MiYoga, a mindfulness-based movement program, can enhance attention and the ability to consistently complete tasks in children with cerebral palsy, a study reports.
The study, “Effect of mindfulness yoga programme MiYoga on attention, behaviour, and physical outcomes in cerebral palsy: a randomized controlled trial,” was published in Developmental Medicine and Child Neurology.
Previous studies suggest that almost half of all children with cerebral palsy suffer from intellectual disability that can be evidenced in a poor ability to focus attention or ti complete tasks.
Yoga is a mindfulness practice that combines movement with focused attention. Mindfulness practices include focusing on something specific. This could include an object, your breath, or a simple saying.

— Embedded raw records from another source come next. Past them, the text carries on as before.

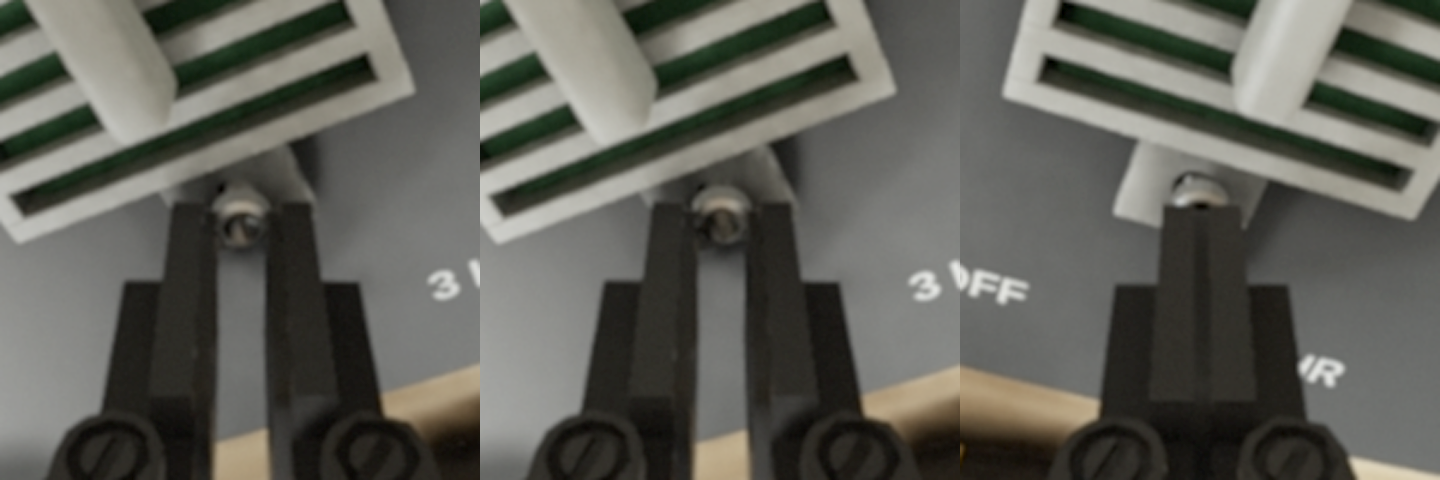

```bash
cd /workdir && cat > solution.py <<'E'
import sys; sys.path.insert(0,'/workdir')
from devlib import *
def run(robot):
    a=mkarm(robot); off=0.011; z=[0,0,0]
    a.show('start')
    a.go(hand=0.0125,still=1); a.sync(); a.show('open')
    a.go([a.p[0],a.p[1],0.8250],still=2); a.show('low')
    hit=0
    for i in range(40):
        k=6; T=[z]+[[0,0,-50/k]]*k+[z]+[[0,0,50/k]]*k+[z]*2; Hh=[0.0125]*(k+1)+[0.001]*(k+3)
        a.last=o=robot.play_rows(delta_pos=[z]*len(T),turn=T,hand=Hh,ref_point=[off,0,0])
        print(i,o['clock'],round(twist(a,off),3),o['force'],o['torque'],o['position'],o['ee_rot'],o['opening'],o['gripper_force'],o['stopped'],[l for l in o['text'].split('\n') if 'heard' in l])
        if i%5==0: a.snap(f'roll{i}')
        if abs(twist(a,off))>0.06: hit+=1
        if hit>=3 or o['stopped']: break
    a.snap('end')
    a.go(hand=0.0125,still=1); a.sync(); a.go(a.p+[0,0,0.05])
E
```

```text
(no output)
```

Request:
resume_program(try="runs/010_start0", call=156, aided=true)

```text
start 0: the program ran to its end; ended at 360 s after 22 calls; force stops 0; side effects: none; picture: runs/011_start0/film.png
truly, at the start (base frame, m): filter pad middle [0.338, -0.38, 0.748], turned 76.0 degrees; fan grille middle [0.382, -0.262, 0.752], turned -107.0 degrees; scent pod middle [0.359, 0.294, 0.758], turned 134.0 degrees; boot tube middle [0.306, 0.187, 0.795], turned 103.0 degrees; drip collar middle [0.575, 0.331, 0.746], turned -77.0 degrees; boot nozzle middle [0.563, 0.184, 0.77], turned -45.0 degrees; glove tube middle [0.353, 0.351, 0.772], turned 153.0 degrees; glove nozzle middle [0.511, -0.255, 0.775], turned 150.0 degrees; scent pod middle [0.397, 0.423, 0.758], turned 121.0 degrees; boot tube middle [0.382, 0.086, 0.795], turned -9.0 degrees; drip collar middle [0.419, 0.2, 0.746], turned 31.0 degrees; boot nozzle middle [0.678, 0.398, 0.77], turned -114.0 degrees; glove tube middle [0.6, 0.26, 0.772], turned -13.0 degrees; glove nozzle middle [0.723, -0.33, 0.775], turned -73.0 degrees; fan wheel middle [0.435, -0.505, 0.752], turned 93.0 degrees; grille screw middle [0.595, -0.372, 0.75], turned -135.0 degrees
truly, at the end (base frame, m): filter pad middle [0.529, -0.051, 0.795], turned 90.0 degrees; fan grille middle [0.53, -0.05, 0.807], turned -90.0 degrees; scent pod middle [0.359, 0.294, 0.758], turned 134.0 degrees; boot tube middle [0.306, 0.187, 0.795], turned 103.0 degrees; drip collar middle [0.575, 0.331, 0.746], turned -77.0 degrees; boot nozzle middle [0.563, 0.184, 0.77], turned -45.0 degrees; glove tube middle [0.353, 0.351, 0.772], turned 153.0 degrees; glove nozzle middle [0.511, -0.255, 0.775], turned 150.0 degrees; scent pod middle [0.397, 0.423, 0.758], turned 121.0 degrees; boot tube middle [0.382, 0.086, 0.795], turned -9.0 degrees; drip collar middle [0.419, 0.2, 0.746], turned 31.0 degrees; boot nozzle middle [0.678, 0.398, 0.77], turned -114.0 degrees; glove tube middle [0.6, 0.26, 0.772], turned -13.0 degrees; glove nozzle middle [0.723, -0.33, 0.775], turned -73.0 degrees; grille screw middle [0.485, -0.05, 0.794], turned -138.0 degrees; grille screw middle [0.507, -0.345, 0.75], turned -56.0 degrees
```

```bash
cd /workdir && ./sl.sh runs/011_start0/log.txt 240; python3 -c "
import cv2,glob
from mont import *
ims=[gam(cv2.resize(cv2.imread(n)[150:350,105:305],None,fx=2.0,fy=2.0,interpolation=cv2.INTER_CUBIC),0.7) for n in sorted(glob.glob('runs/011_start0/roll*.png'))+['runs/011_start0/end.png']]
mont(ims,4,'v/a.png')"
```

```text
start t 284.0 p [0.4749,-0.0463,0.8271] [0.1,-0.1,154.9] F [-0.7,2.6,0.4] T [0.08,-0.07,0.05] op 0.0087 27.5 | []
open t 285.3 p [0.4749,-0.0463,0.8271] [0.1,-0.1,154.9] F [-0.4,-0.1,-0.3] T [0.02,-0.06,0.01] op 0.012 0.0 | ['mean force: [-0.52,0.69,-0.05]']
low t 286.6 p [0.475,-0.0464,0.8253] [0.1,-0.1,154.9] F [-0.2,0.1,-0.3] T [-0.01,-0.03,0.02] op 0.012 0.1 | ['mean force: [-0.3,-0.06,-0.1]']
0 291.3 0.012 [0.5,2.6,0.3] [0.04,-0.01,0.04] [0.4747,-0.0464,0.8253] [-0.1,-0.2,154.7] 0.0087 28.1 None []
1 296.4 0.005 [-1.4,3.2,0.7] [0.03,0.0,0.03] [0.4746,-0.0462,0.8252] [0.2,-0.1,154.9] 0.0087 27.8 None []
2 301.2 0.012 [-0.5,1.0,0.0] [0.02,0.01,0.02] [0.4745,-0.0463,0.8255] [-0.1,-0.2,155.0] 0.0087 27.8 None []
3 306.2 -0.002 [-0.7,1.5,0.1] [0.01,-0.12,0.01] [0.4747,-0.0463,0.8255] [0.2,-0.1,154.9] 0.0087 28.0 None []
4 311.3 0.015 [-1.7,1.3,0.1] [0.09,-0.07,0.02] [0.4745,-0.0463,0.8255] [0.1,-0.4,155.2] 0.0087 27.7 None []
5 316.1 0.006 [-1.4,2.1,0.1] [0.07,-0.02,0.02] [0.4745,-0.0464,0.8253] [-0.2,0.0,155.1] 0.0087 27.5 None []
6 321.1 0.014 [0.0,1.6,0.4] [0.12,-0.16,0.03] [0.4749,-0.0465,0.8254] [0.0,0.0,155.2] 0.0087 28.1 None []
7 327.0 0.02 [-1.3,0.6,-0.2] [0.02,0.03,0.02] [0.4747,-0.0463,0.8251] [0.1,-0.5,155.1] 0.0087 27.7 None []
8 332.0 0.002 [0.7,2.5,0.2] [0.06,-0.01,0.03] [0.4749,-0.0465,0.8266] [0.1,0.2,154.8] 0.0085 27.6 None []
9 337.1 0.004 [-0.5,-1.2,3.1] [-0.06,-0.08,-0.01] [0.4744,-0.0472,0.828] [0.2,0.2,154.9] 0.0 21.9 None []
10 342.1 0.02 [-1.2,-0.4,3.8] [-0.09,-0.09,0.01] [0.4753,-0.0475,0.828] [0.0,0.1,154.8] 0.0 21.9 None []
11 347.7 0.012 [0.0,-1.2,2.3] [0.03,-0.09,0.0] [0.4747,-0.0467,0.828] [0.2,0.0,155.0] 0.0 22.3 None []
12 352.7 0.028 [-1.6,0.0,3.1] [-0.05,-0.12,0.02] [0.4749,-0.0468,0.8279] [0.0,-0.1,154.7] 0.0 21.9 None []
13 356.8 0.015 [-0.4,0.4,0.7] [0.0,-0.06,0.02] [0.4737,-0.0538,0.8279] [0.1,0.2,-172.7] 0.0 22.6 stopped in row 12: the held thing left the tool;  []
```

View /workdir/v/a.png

Studies in adults suggest that mindfulness-based practices improve attention and memory capacity. But studies in children have not clearly established a role for such exercises.
Researchers examined how a type of mindfulness yoga, called MiYoga, might help children with cerebral palsy to focus attention and complete tasks.
Forty-two children, along with their parents, were randomized to participate in eight weeks of the MiYoga program or be placed on a waiting list as a control group.
The MiYoga program involved an explorer theme, keyed to a child’s sense of curiosity. The program included six 90-minute sessions over the first six weeks, followed by telephone consultations that encouraged participants to incorporate their yoga exercises at home.
Most (90%) participants completed the eight-week program. Children on the waiting list group were not required to participate in any activity or exercise.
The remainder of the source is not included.